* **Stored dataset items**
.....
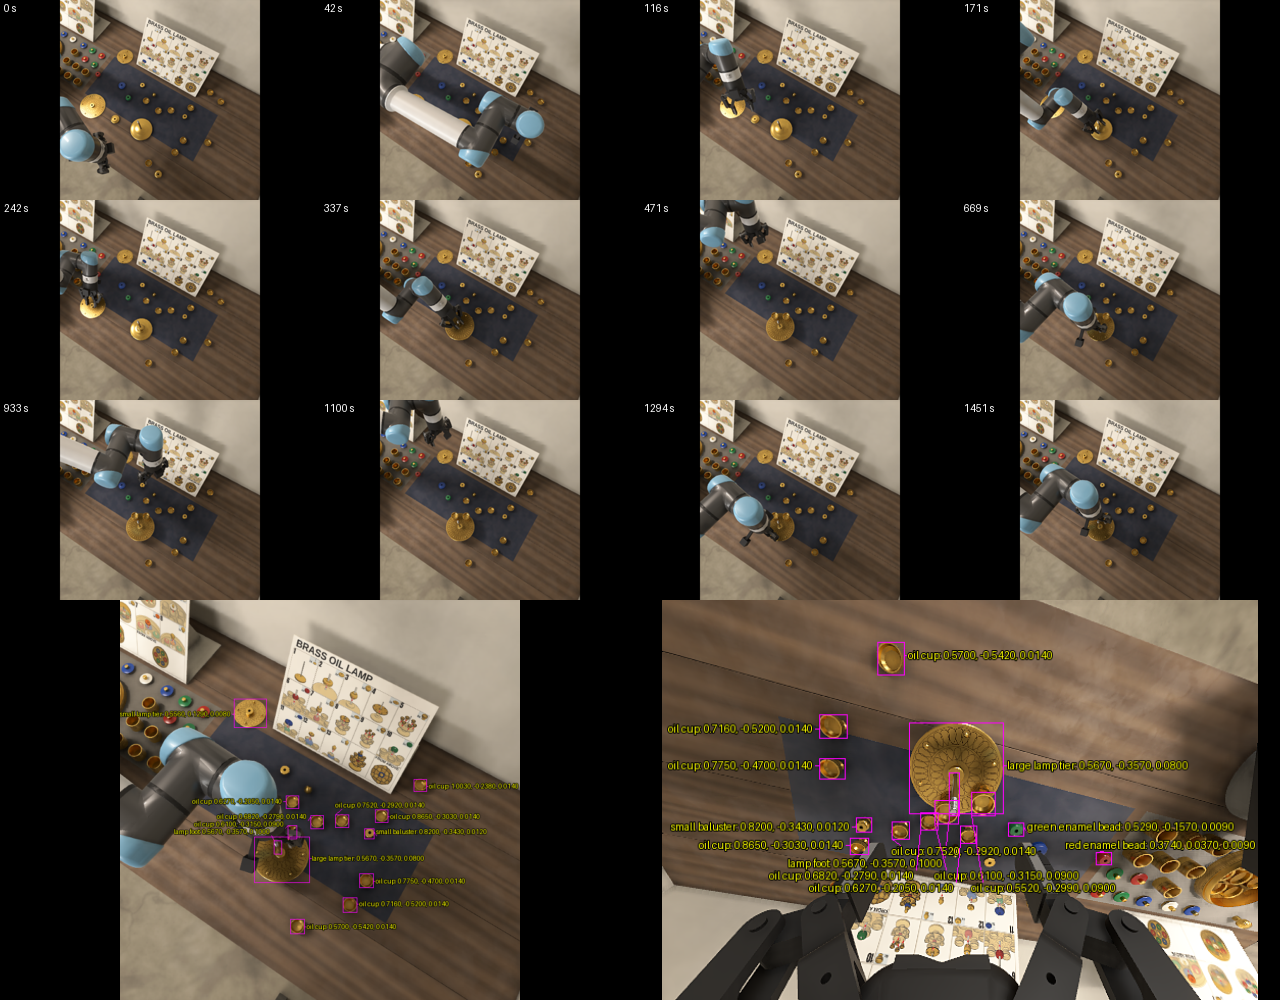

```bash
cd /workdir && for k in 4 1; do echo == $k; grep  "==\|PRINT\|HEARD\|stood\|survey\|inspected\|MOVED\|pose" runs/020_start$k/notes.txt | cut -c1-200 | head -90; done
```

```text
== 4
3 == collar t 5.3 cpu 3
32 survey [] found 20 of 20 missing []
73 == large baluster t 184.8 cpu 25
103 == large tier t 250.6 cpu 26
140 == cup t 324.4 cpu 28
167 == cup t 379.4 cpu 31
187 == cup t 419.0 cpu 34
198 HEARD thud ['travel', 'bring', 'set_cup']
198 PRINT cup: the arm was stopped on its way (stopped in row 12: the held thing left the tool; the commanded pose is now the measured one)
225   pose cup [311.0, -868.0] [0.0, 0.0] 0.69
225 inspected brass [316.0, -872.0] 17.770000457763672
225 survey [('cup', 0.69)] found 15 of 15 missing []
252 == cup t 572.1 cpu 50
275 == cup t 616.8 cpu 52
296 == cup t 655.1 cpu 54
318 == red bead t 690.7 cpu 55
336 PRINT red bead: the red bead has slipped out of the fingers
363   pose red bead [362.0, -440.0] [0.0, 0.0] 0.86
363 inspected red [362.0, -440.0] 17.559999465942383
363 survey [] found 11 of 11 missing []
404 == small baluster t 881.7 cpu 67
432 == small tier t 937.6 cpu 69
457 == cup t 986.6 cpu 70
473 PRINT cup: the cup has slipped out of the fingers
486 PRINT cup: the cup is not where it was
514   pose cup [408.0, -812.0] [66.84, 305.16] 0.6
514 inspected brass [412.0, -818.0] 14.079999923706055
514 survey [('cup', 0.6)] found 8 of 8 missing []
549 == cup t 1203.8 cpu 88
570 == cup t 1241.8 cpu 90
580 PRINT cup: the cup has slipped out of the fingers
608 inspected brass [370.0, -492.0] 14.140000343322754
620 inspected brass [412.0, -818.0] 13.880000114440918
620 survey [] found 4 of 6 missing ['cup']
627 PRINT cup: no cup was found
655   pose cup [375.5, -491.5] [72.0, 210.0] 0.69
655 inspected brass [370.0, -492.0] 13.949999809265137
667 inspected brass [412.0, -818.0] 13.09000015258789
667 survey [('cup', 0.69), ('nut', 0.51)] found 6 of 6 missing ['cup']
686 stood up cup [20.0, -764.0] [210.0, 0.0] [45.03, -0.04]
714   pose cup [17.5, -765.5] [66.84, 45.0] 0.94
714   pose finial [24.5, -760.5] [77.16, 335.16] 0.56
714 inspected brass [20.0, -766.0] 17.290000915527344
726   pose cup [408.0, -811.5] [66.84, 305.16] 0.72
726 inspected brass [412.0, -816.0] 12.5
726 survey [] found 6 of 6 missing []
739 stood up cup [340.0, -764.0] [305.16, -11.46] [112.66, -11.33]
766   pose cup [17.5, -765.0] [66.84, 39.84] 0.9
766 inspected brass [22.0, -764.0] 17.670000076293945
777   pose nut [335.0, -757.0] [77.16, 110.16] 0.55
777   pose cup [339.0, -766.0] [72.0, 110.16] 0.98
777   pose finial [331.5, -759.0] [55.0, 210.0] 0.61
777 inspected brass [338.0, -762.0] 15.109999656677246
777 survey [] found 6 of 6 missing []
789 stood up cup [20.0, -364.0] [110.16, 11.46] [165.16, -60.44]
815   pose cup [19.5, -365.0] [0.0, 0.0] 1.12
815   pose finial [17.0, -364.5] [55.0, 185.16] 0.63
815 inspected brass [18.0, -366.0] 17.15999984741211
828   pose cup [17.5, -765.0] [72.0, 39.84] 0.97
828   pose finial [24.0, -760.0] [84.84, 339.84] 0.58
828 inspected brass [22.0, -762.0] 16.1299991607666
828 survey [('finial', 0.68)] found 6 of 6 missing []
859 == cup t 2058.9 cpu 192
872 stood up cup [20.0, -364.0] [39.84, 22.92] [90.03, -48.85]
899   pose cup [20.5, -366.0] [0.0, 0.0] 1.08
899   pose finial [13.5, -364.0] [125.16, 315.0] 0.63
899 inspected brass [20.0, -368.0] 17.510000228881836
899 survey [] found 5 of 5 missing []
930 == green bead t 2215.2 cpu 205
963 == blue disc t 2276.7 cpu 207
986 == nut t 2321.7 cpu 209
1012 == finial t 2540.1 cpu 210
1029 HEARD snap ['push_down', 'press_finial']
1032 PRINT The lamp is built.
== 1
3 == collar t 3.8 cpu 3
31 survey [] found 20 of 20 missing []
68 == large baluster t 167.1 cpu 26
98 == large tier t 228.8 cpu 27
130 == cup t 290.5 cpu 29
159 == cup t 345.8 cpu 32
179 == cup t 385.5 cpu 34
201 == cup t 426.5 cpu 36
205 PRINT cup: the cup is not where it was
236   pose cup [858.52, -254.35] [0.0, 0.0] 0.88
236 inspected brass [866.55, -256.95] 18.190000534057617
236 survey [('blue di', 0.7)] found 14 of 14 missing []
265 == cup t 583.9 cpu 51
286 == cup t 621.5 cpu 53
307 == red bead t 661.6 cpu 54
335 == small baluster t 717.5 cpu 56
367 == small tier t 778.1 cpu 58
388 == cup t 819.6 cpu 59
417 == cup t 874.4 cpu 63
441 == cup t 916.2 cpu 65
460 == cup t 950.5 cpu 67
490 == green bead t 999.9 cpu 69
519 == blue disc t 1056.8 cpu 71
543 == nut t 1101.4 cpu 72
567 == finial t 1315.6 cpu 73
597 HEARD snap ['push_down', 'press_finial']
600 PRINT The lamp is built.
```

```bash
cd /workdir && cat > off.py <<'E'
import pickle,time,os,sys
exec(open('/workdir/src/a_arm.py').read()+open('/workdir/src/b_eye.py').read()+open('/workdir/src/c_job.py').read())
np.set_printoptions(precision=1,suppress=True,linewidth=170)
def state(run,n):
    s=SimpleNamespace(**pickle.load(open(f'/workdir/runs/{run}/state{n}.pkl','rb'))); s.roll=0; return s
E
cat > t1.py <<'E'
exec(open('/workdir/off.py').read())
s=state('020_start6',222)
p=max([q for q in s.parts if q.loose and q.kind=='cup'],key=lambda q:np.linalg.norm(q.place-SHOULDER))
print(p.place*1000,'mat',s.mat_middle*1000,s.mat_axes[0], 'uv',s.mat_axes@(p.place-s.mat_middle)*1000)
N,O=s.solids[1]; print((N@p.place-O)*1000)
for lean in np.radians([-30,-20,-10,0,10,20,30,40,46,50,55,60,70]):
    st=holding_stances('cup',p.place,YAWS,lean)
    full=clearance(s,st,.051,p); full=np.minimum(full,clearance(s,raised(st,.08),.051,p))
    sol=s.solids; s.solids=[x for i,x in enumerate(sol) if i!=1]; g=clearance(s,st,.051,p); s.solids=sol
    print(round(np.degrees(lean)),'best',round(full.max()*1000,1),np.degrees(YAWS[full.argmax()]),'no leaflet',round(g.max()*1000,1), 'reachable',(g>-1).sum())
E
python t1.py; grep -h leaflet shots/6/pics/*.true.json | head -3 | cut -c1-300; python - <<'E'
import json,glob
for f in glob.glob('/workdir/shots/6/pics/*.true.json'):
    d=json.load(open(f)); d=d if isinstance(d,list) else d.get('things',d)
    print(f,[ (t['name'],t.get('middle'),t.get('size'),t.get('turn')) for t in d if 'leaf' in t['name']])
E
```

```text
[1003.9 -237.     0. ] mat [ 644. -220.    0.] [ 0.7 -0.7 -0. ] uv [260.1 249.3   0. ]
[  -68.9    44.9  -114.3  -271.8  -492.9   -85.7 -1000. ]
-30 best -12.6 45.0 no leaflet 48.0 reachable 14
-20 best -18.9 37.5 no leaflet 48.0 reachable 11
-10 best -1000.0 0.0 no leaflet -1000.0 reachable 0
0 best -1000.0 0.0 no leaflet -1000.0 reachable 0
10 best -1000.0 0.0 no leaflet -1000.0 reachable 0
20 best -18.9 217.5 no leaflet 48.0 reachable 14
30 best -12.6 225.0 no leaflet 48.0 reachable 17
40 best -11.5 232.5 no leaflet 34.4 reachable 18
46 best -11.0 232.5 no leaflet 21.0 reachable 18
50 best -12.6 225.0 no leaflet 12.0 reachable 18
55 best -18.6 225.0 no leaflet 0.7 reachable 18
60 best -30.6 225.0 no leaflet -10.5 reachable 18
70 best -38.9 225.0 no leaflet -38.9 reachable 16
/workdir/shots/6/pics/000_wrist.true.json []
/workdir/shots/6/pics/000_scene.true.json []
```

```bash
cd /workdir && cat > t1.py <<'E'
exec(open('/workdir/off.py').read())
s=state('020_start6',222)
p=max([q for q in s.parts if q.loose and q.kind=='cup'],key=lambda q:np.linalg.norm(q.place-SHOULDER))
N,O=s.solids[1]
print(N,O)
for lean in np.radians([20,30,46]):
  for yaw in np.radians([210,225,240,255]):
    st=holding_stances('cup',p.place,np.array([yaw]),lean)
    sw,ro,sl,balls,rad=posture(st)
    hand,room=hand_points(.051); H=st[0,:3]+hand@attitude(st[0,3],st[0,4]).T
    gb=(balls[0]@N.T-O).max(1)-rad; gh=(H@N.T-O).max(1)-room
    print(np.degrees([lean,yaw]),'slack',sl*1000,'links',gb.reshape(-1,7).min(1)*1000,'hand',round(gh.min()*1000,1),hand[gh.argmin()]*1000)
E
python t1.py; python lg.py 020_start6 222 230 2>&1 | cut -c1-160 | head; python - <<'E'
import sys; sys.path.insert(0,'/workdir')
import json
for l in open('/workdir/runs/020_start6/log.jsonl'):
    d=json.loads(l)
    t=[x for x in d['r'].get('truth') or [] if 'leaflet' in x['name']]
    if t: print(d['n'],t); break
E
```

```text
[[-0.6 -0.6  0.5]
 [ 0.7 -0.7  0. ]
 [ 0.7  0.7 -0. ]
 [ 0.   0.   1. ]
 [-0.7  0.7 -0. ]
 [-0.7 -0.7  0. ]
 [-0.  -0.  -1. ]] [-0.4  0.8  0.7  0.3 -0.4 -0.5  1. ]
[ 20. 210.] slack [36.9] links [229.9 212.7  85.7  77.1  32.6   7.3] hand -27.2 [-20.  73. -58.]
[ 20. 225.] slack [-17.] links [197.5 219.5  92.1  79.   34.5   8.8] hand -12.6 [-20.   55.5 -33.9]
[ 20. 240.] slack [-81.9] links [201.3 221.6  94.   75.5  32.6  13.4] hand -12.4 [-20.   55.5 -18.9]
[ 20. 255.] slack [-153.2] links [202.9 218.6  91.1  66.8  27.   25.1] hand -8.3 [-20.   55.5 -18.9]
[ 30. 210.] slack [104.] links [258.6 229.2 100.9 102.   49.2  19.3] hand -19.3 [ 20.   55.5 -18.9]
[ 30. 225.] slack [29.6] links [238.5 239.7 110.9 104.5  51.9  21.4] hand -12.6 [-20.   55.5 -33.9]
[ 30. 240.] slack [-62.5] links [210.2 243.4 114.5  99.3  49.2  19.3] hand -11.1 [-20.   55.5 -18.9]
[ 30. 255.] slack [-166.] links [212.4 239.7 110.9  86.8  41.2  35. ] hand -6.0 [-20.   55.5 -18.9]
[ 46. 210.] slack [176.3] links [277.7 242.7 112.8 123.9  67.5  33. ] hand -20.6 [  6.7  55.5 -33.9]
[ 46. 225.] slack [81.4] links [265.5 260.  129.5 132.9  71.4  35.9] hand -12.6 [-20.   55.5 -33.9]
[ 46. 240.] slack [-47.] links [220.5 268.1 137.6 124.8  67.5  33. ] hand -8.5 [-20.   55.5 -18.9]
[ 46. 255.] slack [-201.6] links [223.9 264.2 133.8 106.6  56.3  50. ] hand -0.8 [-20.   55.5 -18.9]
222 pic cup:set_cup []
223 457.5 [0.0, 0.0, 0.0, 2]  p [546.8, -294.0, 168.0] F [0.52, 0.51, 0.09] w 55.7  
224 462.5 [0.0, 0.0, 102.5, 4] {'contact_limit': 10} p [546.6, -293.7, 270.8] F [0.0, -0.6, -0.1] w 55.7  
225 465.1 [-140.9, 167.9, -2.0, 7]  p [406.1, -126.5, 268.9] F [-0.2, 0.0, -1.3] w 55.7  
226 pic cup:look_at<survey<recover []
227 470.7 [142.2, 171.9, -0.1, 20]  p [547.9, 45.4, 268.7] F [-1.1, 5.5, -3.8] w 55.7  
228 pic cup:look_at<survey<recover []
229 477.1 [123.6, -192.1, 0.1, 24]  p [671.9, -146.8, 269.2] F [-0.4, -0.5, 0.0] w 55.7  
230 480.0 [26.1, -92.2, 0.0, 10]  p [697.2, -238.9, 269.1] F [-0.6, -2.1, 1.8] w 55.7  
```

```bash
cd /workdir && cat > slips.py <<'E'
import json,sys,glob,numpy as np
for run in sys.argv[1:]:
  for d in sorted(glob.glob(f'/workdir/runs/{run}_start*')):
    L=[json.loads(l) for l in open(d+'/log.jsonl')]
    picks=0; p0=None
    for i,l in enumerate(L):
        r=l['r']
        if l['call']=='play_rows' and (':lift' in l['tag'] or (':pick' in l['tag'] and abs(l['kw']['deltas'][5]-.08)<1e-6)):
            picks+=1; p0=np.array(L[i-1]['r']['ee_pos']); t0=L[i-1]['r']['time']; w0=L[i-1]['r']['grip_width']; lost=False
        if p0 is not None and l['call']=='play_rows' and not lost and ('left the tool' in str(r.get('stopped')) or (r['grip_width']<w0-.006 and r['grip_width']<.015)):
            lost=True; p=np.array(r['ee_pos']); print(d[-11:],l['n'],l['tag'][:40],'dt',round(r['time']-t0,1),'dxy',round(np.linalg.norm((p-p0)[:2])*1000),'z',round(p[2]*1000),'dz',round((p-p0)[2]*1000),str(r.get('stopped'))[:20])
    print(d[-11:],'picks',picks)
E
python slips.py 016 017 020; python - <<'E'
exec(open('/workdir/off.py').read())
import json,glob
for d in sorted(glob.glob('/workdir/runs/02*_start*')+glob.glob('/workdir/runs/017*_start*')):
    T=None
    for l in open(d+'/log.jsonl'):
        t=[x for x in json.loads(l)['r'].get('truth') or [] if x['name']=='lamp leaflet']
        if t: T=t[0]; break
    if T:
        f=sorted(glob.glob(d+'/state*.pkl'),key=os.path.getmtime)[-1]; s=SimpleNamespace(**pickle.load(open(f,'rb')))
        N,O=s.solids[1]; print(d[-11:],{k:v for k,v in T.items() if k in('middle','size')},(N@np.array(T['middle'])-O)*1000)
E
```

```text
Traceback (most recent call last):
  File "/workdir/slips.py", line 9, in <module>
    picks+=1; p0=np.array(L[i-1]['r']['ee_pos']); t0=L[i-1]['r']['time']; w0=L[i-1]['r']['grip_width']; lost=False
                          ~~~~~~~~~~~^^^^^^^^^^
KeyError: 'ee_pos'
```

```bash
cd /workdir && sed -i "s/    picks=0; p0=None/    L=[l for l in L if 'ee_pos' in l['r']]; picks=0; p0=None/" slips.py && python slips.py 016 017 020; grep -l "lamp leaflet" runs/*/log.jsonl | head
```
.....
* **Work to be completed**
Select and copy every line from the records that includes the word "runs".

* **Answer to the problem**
cd /workdir && for k in 4 1; do echo == $k; grep  "==\|PRINT\|HEARD\|stood\|survey\|inspected\|MOVED\|pose" runs/020_start$k/notes.txt | cut -c1-200 | head -90; done
    s=SimpleNamespace(**pickle.load(open(f'/workdir/runs/{run}/state{n}.pkl','rb'))); s.roll=0; return s
for l in open('/workdir/runs/020_start6/log.jsonl'):
  for d in sorted(glob.glob(f'/workdir/runs/{run}_start*')):
for d in sorted(glob.glob('/workdir/runs/02*_start*')+glob.glob('/workdir/runs/017*_start*')):
cd /workdir && sed -i "s/    picks=0; p0=None/    L=[l for l in L if 'ee_pos' in l['r']]; picks=0; p0=None/" slips.py && python slips.py 016 017 020; grep -l "lamp leaflet" runs/*/log.jsonl | head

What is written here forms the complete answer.